As our right to sane, affordable, and comprehensive healthcare, or lack thereof, seems to be the zeitgeist of all times in the US, feminist artists have long dealt with the subject. Most notably for me, the artist collective Sister Serpents comes to mind, having been birthed as a direct response to the 1989 United States Supreme Court decision allowing for states to withhold public funds to run facilities and hire employees to perform, assist with, or counsel women on abortions. But, as the 1980s now seem ancient history, it’s shocking that art on this subject is anything more than a dated remembrance of the dark ages. Instead, it’s revitalized in all forms. Margaret Atwood has released The Testaments, the sequel to her dystopian and frighteningly possible story, The Handmaid’s Tale this year because, as she put it, ‘for a while we thought we were moving away from [the book]. And then we turned around and started going back toward it’.
Since the Trump administration took office, I think women have felt the need to band together in protest for protection and support. I have come across many feminist communal arts projects and collectives doing just that. The Exquisite Uterus Project is a notable and ongoing example. The art piece is meant to ‘articulate [the] outrage at recent increased restrictions to women’s full access to good sexual and reproductive health care and growing limitations on our ability to determine our own reproductive choices’. Participants in the project are ‘urged to have fun with it but to consider how our ability to take control of our own personal uterus (and health care decisions) is a very serious and, now, political issue.’
While I find Fourth Wave Feminist activism, community, and art exciting, and contextualize much of my own art practice within it, I wish I didn’t find it necessary. As Catherine Morris, curator at the Sackler Center for Feminist Art at the Brooklyn Museum said about an exhibition called A Year of Yes: Reimagining Feminism held shortly after the first – and most hopefully only – Trump election, ‘[w]e might have been thinking more about a celebration, and now we have a sense of urgency’. Sadly, and ironically, as this cause is already tired and storied, there is a sense of urgency to do something, to make art, to be heard and listened to.

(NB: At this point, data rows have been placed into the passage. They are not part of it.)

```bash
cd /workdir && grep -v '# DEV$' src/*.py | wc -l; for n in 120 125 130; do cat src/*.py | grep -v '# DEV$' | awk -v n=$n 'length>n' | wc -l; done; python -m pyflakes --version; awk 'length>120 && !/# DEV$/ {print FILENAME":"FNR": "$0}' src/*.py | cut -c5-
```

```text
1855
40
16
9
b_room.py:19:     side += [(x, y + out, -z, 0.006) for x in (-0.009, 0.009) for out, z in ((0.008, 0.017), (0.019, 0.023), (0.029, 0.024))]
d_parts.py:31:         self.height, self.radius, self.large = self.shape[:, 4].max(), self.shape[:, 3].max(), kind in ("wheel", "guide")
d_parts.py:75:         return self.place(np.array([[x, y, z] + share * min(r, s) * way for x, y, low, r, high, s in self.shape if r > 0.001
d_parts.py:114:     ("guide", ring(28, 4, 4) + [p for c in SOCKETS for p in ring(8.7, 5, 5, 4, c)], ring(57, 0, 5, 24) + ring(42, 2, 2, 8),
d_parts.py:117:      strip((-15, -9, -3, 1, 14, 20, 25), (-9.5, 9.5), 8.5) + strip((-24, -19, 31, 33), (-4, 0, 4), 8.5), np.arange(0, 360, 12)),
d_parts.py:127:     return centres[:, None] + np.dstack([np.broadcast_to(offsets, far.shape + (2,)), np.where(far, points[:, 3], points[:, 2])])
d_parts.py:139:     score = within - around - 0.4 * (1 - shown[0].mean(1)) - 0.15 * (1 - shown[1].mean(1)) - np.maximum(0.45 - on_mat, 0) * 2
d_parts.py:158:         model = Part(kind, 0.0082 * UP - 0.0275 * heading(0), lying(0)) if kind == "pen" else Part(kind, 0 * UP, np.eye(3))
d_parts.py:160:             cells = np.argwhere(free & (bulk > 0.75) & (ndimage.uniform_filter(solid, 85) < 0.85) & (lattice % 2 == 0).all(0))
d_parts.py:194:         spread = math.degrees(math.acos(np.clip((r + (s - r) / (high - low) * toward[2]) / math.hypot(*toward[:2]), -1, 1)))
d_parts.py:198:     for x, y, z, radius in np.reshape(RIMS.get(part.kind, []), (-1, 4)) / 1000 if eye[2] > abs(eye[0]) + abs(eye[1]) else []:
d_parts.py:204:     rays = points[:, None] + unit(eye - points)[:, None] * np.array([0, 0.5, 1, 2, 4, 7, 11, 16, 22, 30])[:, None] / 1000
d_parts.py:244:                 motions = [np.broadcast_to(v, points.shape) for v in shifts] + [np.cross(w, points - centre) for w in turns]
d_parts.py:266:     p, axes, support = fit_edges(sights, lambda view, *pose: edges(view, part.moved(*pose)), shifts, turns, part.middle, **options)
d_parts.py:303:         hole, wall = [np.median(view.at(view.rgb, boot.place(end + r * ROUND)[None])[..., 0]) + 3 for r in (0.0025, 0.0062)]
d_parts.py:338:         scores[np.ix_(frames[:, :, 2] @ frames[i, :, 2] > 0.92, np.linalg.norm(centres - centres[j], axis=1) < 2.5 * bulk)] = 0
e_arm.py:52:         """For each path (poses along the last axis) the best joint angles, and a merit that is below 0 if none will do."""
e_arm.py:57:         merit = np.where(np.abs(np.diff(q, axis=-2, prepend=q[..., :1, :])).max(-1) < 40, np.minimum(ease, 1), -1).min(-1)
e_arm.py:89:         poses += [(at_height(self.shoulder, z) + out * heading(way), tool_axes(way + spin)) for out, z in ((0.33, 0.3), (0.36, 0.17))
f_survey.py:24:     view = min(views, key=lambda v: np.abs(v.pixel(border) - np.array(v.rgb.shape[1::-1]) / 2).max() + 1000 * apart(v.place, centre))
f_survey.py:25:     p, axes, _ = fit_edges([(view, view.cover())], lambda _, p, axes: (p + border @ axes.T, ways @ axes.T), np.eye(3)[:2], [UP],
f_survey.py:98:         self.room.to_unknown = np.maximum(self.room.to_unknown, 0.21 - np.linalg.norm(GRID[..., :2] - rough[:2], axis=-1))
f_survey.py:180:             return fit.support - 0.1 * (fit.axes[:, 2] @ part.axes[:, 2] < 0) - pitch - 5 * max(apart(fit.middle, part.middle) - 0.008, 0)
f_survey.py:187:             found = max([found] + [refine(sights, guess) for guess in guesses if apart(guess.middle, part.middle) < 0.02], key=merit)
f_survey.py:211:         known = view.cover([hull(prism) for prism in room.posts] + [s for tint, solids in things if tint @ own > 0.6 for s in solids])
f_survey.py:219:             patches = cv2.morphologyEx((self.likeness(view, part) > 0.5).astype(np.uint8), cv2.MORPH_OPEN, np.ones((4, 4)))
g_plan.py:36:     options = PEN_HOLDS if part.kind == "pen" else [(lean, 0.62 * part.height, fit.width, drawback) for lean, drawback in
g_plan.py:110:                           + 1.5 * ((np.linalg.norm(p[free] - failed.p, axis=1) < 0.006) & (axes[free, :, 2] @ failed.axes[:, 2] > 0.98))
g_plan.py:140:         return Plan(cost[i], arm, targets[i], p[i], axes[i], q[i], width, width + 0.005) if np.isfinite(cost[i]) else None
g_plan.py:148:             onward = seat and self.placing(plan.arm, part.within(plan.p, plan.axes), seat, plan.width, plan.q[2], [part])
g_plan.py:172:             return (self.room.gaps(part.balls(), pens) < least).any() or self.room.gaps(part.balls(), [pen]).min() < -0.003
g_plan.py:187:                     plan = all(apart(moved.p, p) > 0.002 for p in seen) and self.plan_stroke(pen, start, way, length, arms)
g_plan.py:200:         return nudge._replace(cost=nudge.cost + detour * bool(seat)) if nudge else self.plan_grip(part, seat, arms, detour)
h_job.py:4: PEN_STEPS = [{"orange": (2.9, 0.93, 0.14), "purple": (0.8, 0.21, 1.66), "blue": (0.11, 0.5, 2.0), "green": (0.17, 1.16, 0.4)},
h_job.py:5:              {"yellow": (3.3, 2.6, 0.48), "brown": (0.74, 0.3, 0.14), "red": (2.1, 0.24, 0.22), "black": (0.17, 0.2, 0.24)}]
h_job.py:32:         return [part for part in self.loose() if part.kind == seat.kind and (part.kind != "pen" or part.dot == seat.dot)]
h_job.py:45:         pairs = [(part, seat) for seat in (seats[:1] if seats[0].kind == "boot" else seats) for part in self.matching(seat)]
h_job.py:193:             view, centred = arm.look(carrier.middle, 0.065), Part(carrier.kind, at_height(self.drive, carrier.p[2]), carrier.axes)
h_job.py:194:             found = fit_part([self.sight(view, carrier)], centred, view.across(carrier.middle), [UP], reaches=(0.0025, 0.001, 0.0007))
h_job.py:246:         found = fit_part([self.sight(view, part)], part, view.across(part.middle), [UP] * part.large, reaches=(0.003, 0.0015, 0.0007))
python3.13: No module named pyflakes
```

But haven’t we already tried this? Frankly, I’m tired of waging the same war so many generations before me have already fought. Why must I earn the freedom of choice and rights to the body I inhabit when the male gender is granted these rights at birth? Why do those, who are already imbued with rights to their own bodies, want rights to mine, as well?
As a woman, I am a pre-existing condition. Only I am not covered under the caveat in the ACA currently protecting those in need. And so, the fight continues.